A while back, in an earlier, aborted attempt to get some of my chem/bioinformatics (https://github.com/slyrus/cl-bio) stuff working with ABCL I noticed that plexippus-xpath couldn't be loaded into ABCL. This was fixed, so I was encouraged that things might work with ABCL. However, cxml-stp seems to break ABCL.

Hopefully this is a fixable bug and some future version of ABCL will work with cxml-stp.

In the meantime...

Other CL and Java

So, I figured I'd try some other approaches to getting Java and a Common Lisp implementation to play nice. I know, you're thinking "why doesn't the dude just use clojure?
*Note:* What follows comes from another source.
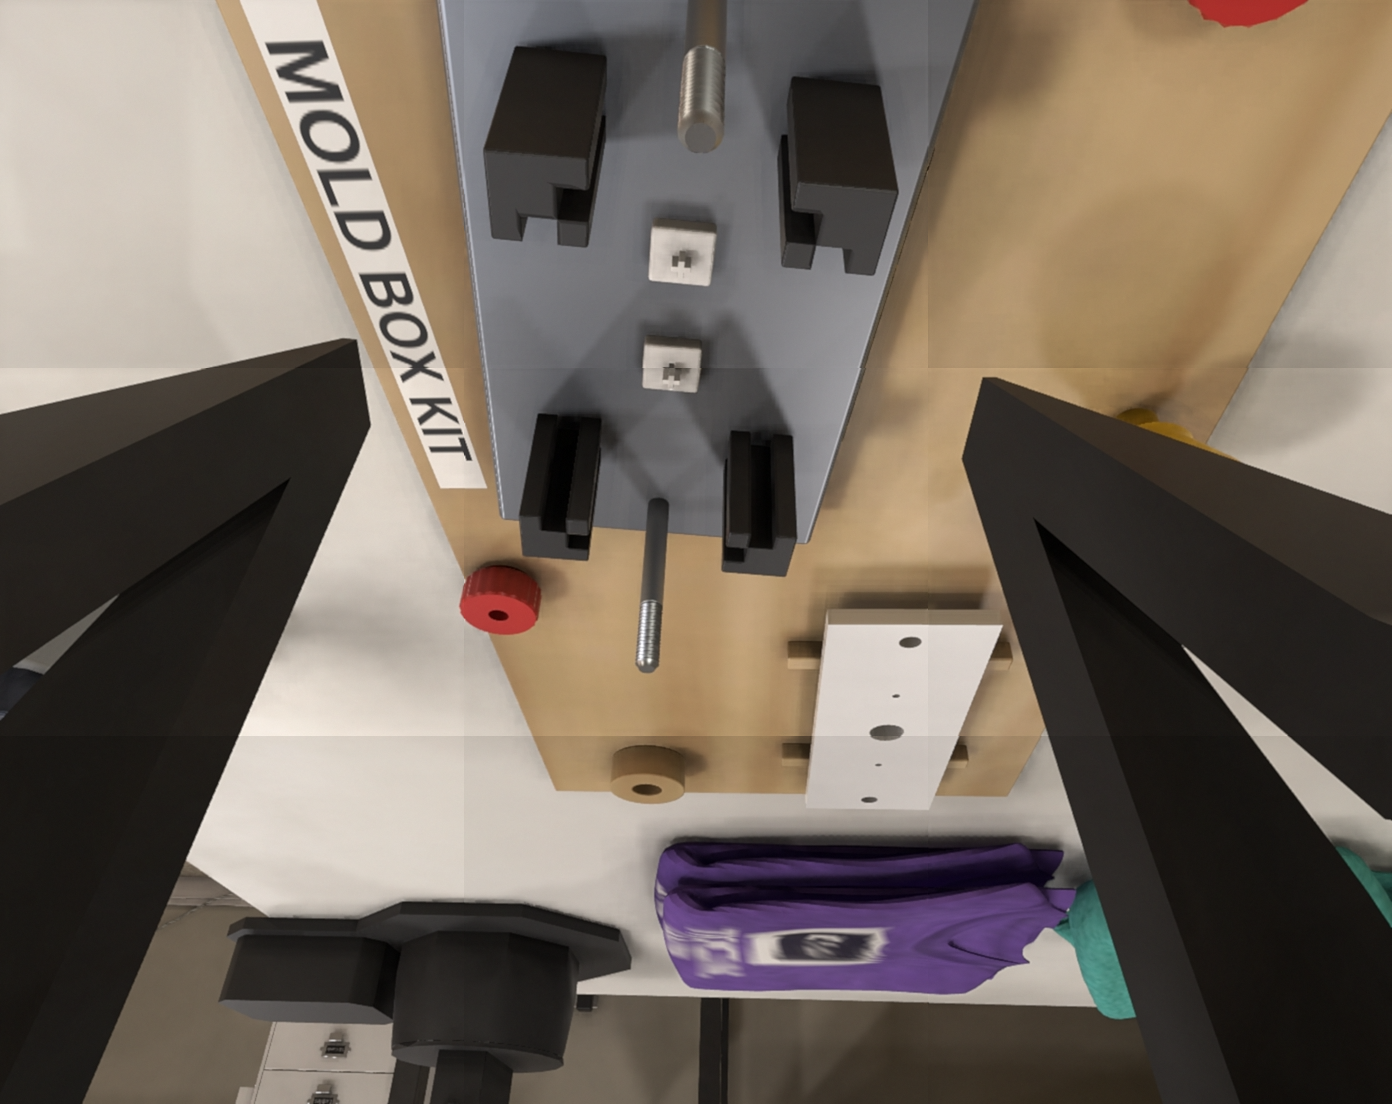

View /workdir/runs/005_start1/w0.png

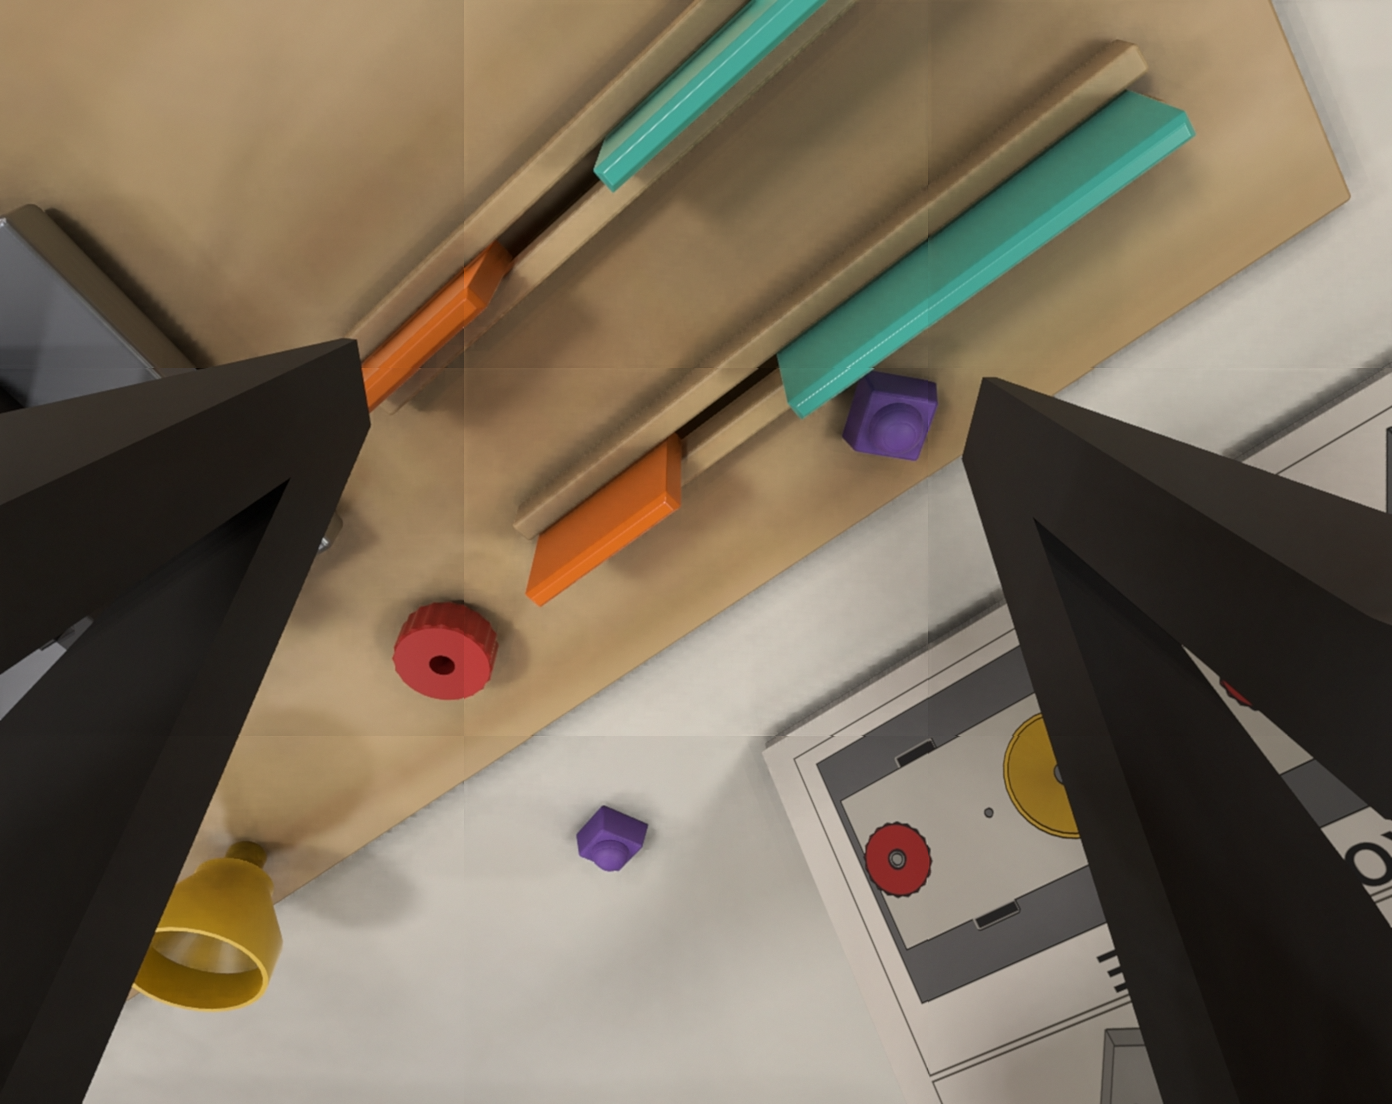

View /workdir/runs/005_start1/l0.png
After all, that's what clojure was designed for!" Well, that's a good question. I did use clojure for some earlier explorations with [this Java library] and, while the java integration generally works well, I have a bunch of existing Common Lisp code I'd like to use and, at the time at least, it seemed like all of the clojure wrappers where thin wrappers around ugly Java libraries. I've grown to know and love many Common Lisp libraries, many of which are nicely available in QuickLisp, and I'd like to be able to use those (things like cxml-stp, plexippus-xpath, opticl, etc...).

Sitin answered 20/1, 2014 at 15:40 Comment(0)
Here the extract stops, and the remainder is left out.